Chesterfield Sports Stadium
- Location: Station Road, Brimington, Chesterfield, Derbyshire
- Coordinates: 53°15′20″N 1°24′52″W﻿ / ﻿53.25556°N 1.41444°W
- Opened: 1939
- Closed: 2000

= Chesterfield Sports Stadium =

Greyhound racing stadium in Derbyshire, England

Chesterfield Sports Stadium was a greyhound racing stadium in Station Road, Brimington, Chesterfield, Derbyshire.

==Origins==
The stadium began to take form in 1939, shortly before World War II. On 26 March 1939, Albert Mowbray (a farmer by trade) applied for a racing licence and construction of track for 2,000 spectators under the Betting and Lotteries Act 1934. The site chosen was a rural setting in Brimington north of Chesterfield near an old Brimington Colliery air shaft. Access to the stadium was from Station Road and then down the lane leading to Ryecroft Farm. Directly on the west side of the new track was the Chesterfield Canal.

==Opening==
The stadium also known as Wheeldon Mill opened during late 1939, despite initial refusals from the Chesterfield Town Council to allow the plans to go ahead. Racing was independent (not affiliated to the sports governing body the National Greyhound Racing Club). The hare system was an electric Sumner. The capacity was later listed as 8,000 spectators in late 1940s.

==History==
During the 1960s the track raced on Monday and Friday. The circuit was large with a circumference of 440 yards resulting in race distances of 285, 358, 453, 480, 510 and 700 yards. The hare system was an 'Inside Sumner' and races were both level break races (normal) and handicap races.

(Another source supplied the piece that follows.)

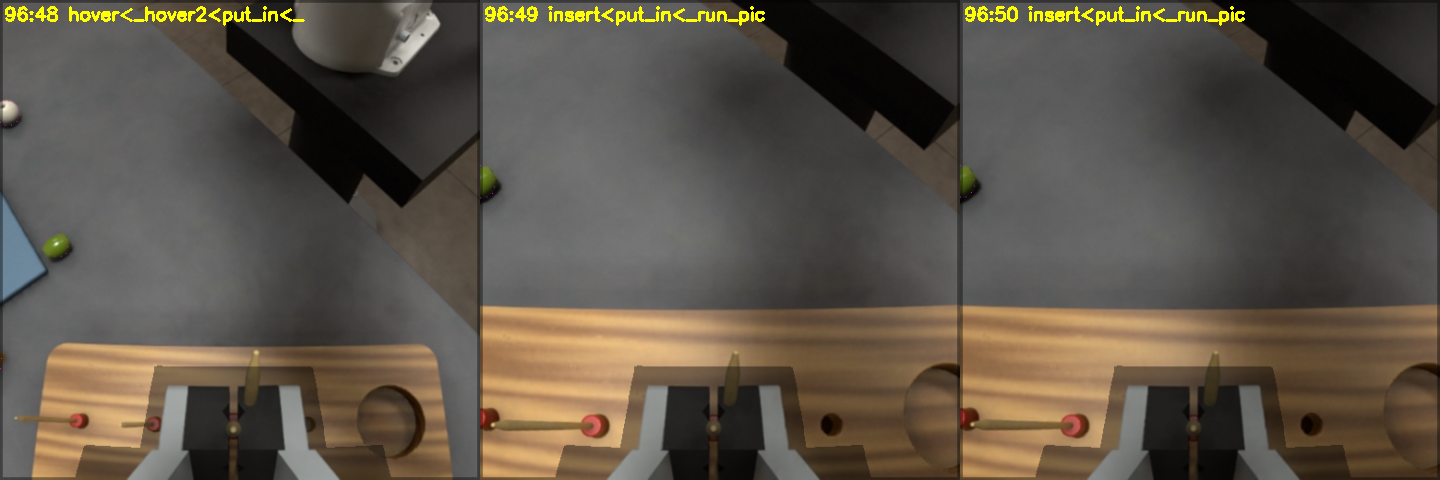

By 1985 the stadium was owned by Albert Ullyett and J Liles and facilities had improved with veterinary surgeon attendance, a totalisator, car parking for 400 vehicles, a new stand and refreshment bar. Race distances had changed to 100, 290, 358, 452, 500, 700 and 880 yards and annual competitions were run over the four distances used for grading racing. Race nights were Monday, Wednesday and Friday and whippet racing also took place occasionally including a whippet Derby in November.

==Decline and closure==
The stadium was subject of a redevelopment application by the local football team in May 1998 but following a petition the application was refused and stadium owner Joan Ullyett continued the racing. The track eventually closed in November 2000 and became in a state of disrepair. The site was demolished in 2018 and is now home to the Heritage Green housing estate.